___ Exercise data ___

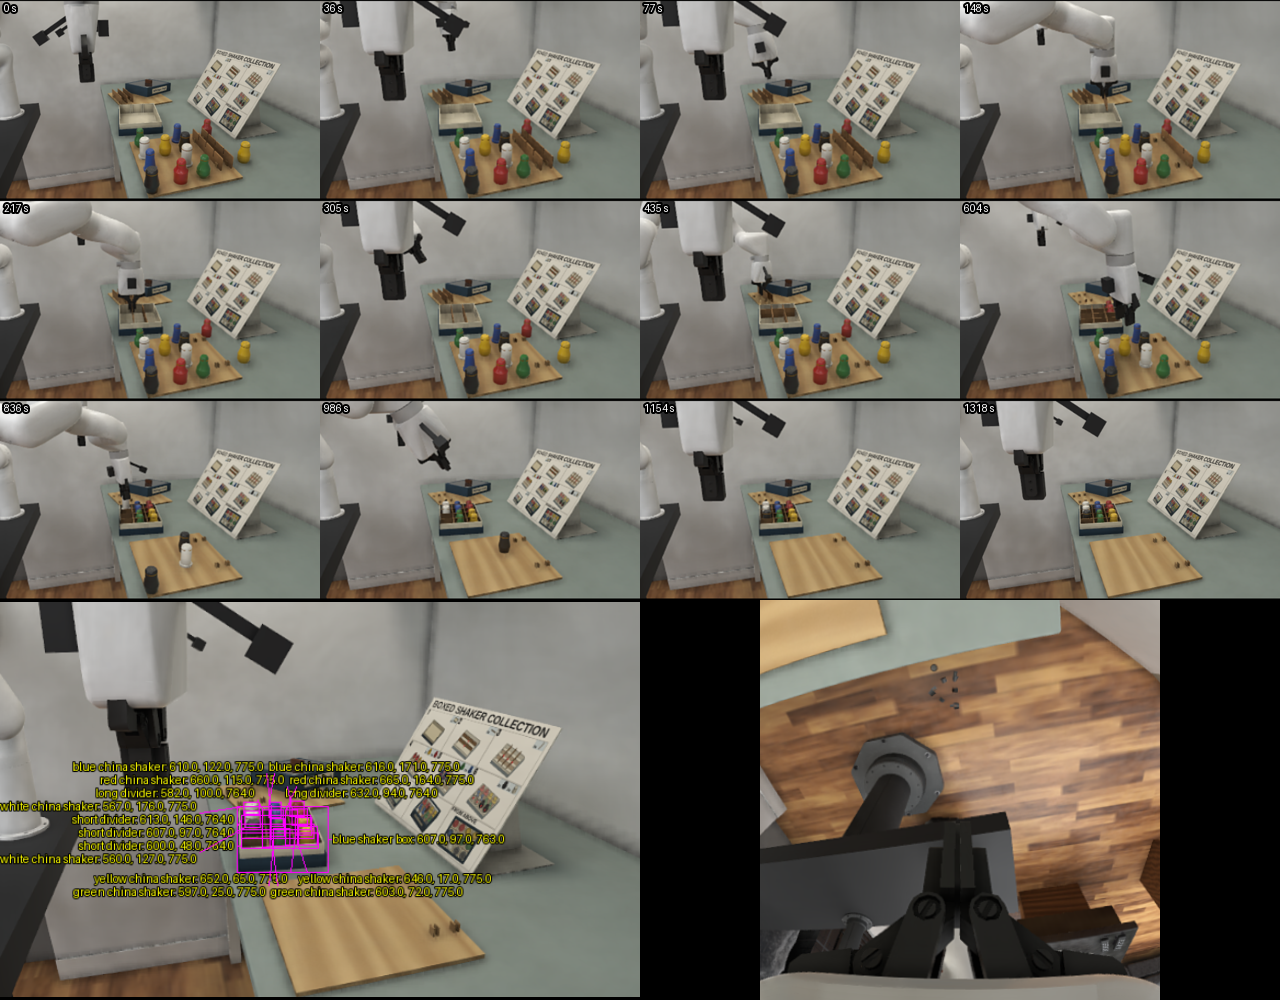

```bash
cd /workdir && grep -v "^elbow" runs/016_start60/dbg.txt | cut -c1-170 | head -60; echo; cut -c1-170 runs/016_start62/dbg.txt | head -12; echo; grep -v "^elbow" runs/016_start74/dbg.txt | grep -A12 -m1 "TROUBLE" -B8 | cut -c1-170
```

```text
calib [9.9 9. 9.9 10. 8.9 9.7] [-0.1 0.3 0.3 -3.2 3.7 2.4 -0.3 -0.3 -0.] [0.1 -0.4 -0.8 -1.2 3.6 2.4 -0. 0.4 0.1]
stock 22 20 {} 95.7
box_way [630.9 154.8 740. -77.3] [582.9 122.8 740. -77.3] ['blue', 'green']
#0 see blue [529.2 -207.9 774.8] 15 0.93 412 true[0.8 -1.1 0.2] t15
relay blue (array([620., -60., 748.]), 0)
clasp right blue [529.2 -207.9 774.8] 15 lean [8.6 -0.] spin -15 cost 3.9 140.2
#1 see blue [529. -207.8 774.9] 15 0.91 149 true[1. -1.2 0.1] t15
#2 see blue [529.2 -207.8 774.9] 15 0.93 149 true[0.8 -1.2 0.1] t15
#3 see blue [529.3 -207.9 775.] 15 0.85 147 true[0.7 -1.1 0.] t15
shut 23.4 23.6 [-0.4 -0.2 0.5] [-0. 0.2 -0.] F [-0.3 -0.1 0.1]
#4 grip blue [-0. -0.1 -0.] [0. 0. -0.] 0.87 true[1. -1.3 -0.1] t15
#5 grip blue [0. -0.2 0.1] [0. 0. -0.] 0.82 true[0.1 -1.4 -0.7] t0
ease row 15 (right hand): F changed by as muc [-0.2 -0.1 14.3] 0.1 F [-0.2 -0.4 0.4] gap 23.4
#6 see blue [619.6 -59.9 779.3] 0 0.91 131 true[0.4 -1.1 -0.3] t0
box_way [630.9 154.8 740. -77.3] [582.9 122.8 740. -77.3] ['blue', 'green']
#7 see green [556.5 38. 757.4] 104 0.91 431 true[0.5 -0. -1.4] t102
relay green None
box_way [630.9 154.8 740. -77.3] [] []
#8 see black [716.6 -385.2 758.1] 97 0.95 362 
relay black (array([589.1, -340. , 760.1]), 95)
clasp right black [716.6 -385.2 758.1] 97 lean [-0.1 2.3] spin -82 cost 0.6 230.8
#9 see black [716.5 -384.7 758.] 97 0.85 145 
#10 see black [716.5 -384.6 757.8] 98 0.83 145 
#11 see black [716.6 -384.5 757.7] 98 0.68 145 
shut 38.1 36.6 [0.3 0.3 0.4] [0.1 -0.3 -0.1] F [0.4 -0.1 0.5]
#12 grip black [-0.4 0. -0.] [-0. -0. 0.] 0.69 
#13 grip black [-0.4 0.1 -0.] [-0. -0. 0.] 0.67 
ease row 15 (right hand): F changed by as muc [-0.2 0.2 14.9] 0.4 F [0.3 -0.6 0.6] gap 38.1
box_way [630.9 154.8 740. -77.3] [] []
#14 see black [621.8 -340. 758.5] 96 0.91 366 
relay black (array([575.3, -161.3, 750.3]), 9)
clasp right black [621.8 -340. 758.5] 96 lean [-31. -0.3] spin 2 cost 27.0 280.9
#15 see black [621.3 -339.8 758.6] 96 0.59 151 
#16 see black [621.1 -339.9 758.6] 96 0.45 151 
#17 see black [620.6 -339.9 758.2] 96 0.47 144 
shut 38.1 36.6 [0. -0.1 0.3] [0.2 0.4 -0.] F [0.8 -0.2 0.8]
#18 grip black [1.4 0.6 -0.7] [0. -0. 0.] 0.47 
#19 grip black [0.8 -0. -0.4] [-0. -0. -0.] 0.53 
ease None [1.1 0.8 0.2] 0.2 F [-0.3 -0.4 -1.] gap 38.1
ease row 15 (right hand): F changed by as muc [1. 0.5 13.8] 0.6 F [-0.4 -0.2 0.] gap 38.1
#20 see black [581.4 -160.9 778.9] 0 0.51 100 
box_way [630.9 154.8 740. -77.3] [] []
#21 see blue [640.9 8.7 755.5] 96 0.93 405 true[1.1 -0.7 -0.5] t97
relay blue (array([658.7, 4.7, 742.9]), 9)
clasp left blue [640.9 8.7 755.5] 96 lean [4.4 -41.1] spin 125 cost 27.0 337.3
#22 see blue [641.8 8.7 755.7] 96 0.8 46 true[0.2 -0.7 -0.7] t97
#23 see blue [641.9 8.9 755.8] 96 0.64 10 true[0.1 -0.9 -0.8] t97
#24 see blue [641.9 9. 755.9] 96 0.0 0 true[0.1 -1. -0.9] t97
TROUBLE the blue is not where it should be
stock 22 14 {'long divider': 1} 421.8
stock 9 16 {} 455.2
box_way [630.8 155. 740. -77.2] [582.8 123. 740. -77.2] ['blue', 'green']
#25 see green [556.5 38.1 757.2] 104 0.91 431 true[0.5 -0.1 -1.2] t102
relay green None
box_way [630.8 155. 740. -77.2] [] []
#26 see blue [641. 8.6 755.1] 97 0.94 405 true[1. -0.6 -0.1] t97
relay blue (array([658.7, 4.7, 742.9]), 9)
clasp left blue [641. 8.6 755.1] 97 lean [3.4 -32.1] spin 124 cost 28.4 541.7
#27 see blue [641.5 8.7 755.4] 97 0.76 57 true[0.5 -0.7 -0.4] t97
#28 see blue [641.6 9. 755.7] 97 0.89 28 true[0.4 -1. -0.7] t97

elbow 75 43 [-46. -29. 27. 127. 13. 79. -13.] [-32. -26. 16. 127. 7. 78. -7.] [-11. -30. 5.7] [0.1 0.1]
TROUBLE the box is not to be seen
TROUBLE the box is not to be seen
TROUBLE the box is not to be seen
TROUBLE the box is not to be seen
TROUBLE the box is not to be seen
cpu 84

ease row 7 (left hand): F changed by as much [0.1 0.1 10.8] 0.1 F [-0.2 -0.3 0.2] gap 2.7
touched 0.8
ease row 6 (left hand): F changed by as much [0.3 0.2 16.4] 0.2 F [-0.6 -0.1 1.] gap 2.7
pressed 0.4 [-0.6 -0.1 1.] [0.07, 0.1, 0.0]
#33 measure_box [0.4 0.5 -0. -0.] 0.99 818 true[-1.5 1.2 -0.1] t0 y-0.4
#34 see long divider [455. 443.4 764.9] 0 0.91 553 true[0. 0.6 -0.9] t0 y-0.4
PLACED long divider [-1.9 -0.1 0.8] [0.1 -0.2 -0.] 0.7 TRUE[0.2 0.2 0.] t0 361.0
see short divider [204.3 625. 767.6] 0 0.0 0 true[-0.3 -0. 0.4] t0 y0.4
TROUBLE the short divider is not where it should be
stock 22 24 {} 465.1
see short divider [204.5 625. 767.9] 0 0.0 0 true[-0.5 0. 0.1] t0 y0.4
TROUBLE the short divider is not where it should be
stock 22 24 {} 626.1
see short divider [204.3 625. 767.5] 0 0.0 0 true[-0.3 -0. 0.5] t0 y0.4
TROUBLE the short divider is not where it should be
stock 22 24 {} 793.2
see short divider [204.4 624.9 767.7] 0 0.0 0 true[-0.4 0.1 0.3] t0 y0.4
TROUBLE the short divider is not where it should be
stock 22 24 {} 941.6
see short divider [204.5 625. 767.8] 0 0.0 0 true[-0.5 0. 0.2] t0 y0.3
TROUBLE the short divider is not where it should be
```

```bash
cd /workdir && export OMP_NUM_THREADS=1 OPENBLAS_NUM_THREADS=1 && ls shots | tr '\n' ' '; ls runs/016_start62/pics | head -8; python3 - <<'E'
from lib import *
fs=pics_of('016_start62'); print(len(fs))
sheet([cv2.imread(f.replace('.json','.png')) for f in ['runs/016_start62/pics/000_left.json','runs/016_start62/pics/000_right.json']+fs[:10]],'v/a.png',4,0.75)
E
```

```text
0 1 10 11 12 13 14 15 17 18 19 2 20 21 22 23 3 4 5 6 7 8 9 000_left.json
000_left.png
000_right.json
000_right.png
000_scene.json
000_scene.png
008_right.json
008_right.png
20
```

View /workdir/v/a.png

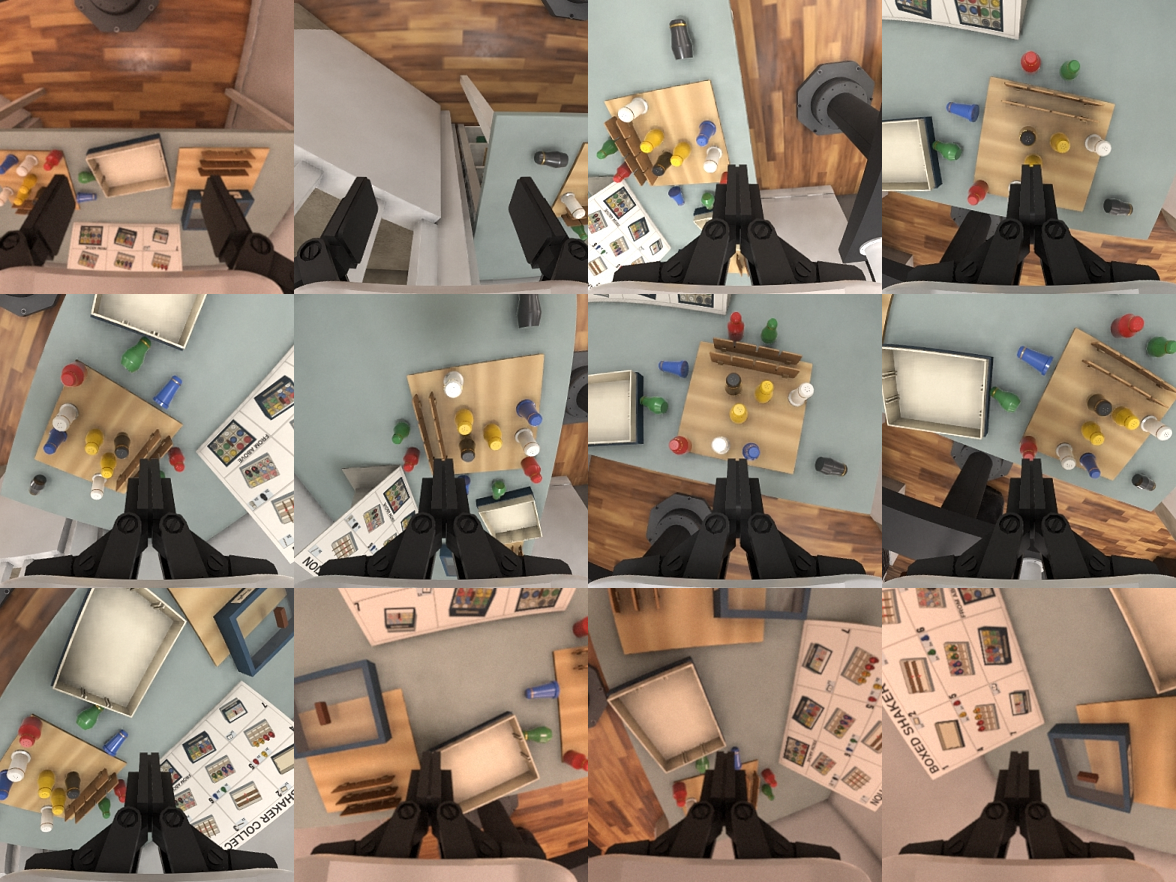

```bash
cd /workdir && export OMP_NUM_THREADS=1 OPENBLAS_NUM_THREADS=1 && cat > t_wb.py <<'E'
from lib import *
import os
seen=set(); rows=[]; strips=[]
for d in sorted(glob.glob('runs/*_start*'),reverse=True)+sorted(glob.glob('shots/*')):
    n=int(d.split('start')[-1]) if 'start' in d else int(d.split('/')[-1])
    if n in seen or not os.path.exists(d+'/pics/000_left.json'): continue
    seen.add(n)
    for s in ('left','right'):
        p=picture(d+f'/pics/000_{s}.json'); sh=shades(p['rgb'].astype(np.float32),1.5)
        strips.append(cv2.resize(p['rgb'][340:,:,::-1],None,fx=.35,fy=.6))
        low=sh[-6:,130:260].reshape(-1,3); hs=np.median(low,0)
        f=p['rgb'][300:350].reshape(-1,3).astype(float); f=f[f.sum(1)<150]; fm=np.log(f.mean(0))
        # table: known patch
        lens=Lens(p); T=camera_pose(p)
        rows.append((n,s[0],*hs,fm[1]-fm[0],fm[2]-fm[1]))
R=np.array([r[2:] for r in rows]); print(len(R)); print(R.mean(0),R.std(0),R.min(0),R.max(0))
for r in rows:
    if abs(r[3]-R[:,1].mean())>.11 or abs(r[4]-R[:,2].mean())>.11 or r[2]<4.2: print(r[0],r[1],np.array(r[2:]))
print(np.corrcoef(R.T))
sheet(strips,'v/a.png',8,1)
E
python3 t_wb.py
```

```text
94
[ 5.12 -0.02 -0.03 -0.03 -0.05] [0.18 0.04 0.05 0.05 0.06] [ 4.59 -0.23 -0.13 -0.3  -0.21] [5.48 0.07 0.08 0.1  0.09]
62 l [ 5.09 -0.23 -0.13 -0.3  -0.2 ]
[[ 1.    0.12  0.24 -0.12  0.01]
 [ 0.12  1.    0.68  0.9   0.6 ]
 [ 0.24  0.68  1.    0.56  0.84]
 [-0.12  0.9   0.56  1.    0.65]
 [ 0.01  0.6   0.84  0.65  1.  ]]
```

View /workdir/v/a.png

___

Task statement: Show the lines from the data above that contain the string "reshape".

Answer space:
        low=sh[-6:,130:260].reshape(-1,3); hs=np.median(low,0)
        f=p['rgb'][300:350].reshape(-1,3).astype(float); f=f[f.sum(1)<150]; fm=np.log(f.mean(0))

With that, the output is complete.